Perhaps the fairy godmother did exist.
---
Premier Valast scurried from his nest, his broad ears twitching as his claws pushed back the forest of whiskers populating his ample cheeks. "What do they want Overseer Verus? This appearance is highly unusual." He pushed the cast through his private comm channel directly to the Overseer, wary of potential intrusion from the ever-eager prying eyes of the denizens of Halycon. There was so very little respect for the secrecy required in matters of statecraft within the Combine, a legacy of Verus' kind and their longstanding policies of full transparency. So far, his efforts to restore sensible discretion had fallen short.
Overseer Verus' reply was simple, "Answers." A small attachment was included.
Communication Path: Zix Collective to Pan-Universia Combine
Species Identifier: X-4831
Consensus: Species
Purpose: Declaration of Inquisition.
Plenipotentiaries: Zix Moot.
Consensus Content: We require answers.
"Answers?" Valast's arms swung wildly in the air, his eyes wide, "What do they want answers about? We just gave two of their kind the means to save the galaxy and they want answers?" He tried to regain control, but his emotions built upon themselves, boiling into a rage, "They want answers? WE WANT ANSWERS!"
"Shall I arrange a meeting?" Verus replied.
A vein throbbed in Valast's temple. Dealing with Verus and her kind continued to be the most maddening portion of his position. He had once thought himself a sensible being, but he could feel the last vestiges of his civility draining away in the face of the persistent obstinance that constituted the bureaucracy of the Combine. Had he known this would be the price he would pay for the Premiership, he may very well have elected to have himself shot instead.
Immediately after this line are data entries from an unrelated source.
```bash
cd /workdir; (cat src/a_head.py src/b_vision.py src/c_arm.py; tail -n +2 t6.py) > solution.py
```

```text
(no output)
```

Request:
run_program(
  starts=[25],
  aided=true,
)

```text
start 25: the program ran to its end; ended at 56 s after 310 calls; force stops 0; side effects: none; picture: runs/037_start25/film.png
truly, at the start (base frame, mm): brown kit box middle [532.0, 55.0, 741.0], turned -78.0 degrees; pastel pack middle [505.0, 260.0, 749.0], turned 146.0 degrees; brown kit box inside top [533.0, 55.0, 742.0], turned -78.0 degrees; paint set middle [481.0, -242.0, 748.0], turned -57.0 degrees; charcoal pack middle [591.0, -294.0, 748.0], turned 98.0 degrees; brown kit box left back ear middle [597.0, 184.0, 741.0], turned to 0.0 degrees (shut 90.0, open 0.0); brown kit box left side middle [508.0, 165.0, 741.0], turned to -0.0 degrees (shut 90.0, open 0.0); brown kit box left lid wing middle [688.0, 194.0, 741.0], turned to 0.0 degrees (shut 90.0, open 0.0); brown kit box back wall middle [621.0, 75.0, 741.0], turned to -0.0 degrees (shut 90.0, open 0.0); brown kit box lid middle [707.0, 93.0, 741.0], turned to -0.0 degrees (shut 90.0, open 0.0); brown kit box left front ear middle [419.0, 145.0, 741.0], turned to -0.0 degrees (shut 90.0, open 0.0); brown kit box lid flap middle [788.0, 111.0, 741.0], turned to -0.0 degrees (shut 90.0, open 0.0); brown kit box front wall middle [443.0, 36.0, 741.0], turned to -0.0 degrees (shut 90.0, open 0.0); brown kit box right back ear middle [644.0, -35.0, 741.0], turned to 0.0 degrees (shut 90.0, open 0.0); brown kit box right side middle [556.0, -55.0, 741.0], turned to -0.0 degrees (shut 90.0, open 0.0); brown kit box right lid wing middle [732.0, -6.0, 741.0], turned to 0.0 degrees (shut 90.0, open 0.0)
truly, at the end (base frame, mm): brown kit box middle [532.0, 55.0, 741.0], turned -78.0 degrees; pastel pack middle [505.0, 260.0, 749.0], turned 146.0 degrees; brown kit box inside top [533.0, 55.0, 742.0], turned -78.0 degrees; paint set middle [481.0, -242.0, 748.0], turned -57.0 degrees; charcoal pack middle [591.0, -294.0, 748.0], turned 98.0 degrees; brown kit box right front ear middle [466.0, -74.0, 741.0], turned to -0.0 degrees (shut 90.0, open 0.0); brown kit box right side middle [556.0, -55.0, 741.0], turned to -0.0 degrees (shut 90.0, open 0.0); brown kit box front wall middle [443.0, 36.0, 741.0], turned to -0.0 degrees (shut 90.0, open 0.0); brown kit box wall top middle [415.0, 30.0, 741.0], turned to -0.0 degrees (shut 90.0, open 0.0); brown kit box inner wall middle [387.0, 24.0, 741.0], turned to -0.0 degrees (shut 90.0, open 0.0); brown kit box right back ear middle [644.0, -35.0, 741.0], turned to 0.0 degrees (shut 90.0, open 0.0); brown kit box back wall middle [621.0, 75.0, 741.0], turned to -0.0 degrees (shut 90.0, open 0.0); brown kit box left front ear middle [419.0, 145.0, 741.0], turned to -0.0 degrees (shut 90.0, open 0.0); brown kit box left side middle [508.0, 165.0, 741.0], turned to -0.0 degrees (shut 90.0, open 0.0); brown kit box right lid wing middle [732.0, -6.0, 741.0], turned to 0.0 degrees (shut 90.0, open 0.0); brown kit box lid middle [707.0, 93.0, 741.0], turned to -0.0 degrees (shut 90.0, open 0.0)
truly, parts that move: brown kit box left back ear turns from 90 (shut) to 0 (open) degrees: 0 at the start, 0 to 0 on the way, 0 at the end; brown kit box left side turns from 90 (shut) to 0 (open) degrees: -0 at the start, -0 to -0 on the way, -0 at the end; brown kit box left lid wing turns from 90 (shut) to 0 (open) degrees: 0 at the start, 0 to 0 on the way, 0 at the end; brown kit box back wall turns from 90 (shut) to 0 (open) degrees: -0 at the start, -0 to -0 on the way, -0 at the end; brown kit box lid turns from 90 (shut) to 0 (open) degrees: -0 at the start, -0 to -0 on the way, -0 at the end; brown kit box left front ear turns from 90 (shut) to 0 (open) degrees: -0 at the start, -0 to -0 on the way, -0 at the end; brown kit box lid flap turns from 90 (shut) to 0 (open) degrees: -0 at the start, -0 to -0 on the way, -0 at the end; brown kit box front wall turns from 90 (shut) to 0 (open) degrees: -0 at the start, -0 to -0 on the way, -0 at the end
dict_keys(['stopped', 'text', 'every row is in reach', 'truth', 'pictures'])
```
The vein continued throbbing, but he managed at least a veneer of calm, "Yes, Overseer Verus."
Overseer Verus settled back, her eyes flitting to amber, a color rarely seen amongst her kind, as she added to her growing file on the Premier and his X-14, his species. The information would be carefully collated and added to her report to Cerebella Vyala, part of a growing compendium of data detailing the inner workings of the Premier's mental state. The intent behind the Cerebella's requests was unknown, and it was not Overseer Verus' place to ask. After all, there were higher powers than the Premier of the Pan-Universia Combine.